Surface Areas and Volumes Exercise - 12.1

Hi Friends and Champs!
As you already learn the surface areas of different bodies in the previous class, so we will not go in deep to find out the total and curved surface areas i.e. TSA and CSA of different bodies. In this chapter, we will learn to find the resulting TSA and CSA by joining or scooping of different shape bodies. I will explain it, how to find the related surface areas question by question. Let's start.

 Exercise 12.1

1. 2 cubes each of volume 64 cm3 are joined end to end. Find the surface area of the resulting cuboid. 
Solution:

volume of cube = 64 cm³

let side of the cube = a cm

then a³ = 64

⇒ a = 4 cm

resultant cuboid length = 2a = 2×4 = 8 cm

and resultant cuboid width = a = 4 cm

so, the surface area of the resultant cuboid 

= 4 × area of one rectangle face + 2×area of square side face of resultant cuboid

= 4× (8×4) + 2×4²

= 128 + 32

=160cm² Ans.

2. A vessel is in the form of a hollow hemisphere mounted by a hollow cylinder. The diameter of the hemisphere is 14 cm and the total height of the vessel is 13 cm. Find the inner surface area of the vessel. 

Solution:

Let radius "r" of the hemisphere and hollow cylinder = 14/2 = 7 cm

Since total height of the vessel is 13 cm, it's implies that height "h" of the hollow cylinder

= Total height of the vessel - radius of the hemisphere

= 13 - 7

= 6 cm

Inner surface area of the vessel 

= inner surface area of the hemisphere + inner surface area of the cylinder 

= 1/2 × ( 4πr² ) + 2πrh

=1/2  × 4 × 22/7 × 7 ×7 + 2× 22/7 × 7 × 6

= 572 cm² Ans.

3. A toy is in the form of a cone of radius 3.5 cm mounted on a hemisphere of same radius. The total height of the toy is 15.5 cm. Find the total surface area of the toy.

Solution:

Height of the cone h = Total height - radius of the hemisphere

h = 15.5 - 3.5 = 12 cm

slant height of cone 

l = √[12² + (3.5)²]

=√[144 + 49/4] 

= √(625/4)

=25/2

Total surface area = curved surface area of cone + curved surface area of hemisphere

=πrl + 2πr²

=πr( l + 2r )

=22/7 × 7/2 × (25/2 + 2 × 7/2 )

=11×(25/2 + 7 )

=11×39/2 

=214.5 cm² Ans.     

4. A cubical block of side 7 cm is surmounted by a hemisphere. What is the greatest diameter the hemisphere can have? Find the surface area of the solid. 

Solution:

Cubical block side = 7 cm, therefore the half of the diagonal of cubical box

Greatest diameter of the hemisphere = 7 cm  Ans.

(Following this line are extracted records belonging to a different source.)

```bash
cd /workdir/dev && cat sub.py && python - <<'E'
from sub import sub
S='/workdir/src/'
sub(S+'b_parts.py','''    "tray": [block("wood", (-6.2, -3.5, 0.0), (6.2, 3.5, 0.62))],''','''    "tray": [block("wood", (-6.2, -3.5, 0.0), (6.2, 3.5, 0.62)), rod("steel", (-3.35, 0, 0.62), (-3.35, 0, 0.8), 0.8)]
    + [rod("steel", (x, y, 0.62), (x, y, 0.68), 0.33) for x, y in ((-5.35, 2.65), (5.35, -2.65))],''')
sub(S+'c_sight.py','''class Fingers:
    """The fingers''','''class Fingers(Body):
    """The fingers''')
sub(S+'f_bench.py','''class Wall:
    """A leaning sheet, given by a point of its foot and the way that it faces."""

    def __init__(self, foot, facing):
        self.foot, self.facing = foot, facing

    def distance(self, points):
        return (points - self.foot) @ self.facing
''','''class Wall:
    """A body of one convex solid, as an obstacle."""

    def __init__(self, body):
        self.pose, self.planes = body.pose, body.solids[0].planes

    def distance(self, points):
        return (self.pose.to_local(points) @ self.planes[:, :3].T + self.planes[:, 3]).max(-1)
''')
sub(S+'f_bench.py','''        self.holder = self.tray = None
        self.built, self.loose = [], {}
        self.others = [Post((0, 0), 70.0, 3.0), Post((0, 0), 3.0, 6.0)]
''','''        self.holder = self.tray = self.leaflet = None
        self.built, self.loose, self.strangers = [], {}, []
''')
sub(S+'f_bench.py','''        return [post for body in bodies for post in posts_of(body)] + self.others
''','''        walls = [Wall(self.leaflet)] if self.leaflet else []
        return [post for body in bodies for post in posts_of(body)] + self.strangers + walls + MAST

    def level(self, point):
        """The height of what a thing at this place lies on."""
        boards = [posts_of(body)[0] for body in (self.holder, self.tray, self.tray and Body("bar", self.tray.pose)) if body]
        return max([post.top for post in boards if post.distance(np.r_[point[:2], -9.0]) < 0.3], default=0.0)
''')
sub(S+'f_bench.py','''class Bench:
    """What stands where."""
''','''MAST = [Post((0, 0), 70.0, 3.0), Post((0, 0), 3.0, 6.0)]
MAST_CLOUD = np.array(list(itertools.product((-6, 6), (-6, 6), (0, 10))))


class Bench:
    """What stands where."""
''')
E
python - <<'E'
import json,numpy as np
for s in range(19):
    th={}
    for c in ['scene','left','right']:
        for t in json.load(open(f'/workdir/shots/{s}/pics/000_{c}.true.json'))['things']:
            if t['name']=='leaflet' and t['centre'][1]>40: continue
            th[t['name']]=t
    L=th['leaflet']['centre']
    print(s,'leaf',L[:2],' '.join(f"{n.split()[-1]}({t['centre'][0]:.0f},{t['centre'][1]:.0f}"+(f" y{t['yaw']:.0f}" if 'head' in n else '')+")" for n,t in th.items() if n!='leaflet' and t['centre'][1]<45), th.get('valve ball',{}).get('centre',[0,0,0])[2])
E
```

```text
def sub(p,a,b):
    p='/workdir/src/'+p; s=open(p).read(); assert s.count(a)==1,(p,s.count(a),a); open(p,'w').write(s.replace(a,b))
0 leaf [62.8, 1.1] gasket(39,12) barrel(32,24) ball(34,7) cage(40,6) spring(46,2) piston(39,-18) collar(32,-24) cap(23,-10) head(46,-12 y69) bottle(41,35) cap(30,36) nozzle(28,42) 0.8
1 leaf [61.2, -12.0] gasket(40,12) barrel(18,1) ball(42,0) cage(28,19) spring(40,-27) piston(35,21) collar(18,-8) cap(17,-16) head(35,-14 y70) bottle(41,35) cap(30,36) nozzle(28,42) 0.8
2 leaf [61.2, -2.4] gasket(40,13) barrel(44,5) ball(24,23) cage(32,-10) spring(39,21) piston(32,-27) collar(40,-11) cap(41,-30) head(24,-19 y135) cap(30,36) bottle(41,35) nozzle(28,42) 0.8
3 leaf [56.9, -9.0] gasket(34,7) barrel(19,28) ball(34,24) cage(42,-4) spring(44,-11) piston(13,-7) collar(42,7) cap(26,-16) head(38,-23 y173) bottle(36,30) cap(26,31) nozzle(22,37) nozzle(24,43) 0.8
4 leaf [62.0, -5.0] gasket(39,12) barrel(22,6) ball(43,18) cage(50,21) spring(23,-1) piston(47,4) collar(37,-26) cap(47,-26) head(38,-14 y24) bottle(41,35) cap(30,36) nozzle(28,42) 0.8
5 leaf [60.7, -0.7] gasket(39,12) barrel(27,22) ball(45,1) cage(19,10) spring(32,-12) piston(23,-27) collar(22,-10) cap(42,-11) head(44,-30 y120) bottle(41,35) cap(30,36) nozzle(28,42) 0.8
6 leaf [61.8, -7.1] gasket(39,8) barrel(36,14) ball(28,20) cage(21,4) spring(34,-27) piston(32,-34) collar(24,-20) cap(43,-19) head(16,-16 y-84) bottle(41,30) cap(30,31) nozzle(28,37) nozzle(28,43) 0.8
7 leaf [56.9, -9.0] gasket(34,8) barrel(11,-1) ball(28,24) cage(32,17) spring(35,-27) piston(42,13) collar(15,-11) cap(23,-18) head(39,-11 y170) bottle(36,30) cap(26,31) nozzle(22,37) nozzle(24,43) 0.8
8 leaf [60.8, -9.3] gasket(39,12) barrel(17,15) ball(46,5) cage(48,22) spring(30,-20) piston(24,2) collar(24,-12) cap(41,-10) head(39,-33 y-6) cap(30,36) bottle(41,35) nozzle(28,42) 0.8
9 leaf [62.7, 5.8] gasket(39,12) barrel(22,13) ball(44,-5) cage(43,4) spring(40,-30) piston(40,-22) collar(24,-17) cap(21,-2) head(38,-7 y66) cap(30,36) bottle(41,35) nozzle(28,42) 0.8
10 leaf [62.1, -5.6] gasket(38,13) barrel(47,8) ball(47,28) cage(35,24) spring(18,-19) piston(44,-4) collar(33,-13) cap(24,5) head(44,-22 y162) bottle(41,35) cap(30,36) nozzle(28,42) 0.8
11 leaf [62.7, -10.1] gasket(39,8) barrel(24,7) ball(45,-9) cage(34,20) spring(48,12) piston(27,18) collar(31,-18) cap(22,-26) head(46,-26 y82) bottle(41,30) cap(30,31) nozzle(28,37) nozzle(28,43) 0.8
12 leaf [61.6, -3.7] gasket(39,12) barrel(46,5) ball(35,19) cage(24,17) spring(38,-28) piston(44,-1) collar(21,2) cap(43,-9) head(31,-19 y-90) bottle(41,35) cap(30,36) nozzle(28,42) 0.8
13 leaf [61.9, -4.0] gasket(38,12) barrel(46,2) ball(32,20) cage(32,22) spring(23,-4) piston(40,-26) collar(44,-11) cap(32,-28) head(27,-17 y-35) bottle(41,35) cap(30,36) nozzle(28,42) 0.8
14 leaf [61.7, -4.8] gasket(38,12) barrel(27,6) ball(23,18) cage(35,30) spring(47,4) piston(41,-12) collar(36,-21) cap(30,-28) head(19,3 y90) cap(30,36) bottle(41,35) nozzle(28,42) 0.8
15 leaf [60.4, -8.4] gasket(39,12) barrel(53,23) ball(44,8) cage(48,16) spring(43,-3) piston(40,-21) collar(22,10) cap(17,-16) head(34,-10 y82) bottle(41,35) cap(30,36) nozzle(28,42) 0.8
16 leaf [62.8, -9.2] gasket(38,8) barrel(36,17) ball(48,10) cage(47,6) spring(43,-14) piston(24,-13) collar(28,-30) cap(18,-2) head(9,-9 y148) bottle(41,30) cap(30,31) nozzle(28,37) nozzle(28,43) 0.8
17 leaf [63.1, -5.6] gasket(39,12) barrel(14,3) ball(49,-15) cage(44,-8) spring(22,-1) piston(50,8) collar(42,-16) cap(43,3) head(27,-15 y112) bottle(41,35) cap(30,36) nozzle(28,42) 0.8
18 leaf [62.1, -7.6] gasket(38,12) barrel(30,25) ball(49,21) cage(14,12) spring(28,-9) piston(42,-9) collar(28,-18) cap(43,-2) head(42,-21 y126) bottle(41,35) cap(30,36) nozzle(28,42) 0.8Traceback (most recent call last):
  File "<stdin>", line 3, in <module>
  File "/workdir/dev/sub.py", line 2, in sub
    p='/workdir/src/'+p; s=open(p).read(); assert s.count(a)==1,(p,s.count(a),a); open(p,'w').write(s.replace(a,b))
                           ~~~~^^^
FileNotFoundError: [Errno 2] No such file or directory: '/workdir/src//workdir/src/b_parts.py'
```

surface area of the solid 

= curved surface area of the hemisphere + 5 side surface area of the cubical box + ( 1 side surface area of the cubical box - circle surface area of the hemisphere)

= 2πr² + 5×side² + (side² - πr²)

=  πr² + 6×side² 

= 22/7 × (7/2)² + 6×7² 

= 22/7 ×49/4 + 6×49

=332.5 Ans.

5. A hemispherical depression is cut out from one face of a cubical wooden block such that the diameter l of the hemisphere is equal to the edge of the cube. Determine the surface area of the remaining solid. 

Solution:

Since the diameter is equal to the edge  of the cube , therefore radius of the hemisphere

r = l/2

surface area of the cubical box = 6×side² =6l²

surface area of the curved hemisphere = 2πr² =2πl²/4=πl²/2

surface area of the remaining side = 5 side surface area of the cubical box + ( 1 side surface area of the cubical box - hemisphere circle surface area + curved surface area of the hemisphere 

=5×side² +  ( side² - πr² + 2πr² )

=5×l² + l² + πl²/4

=6l²  +πl²/4

=l²/4 (24 + π) Ans.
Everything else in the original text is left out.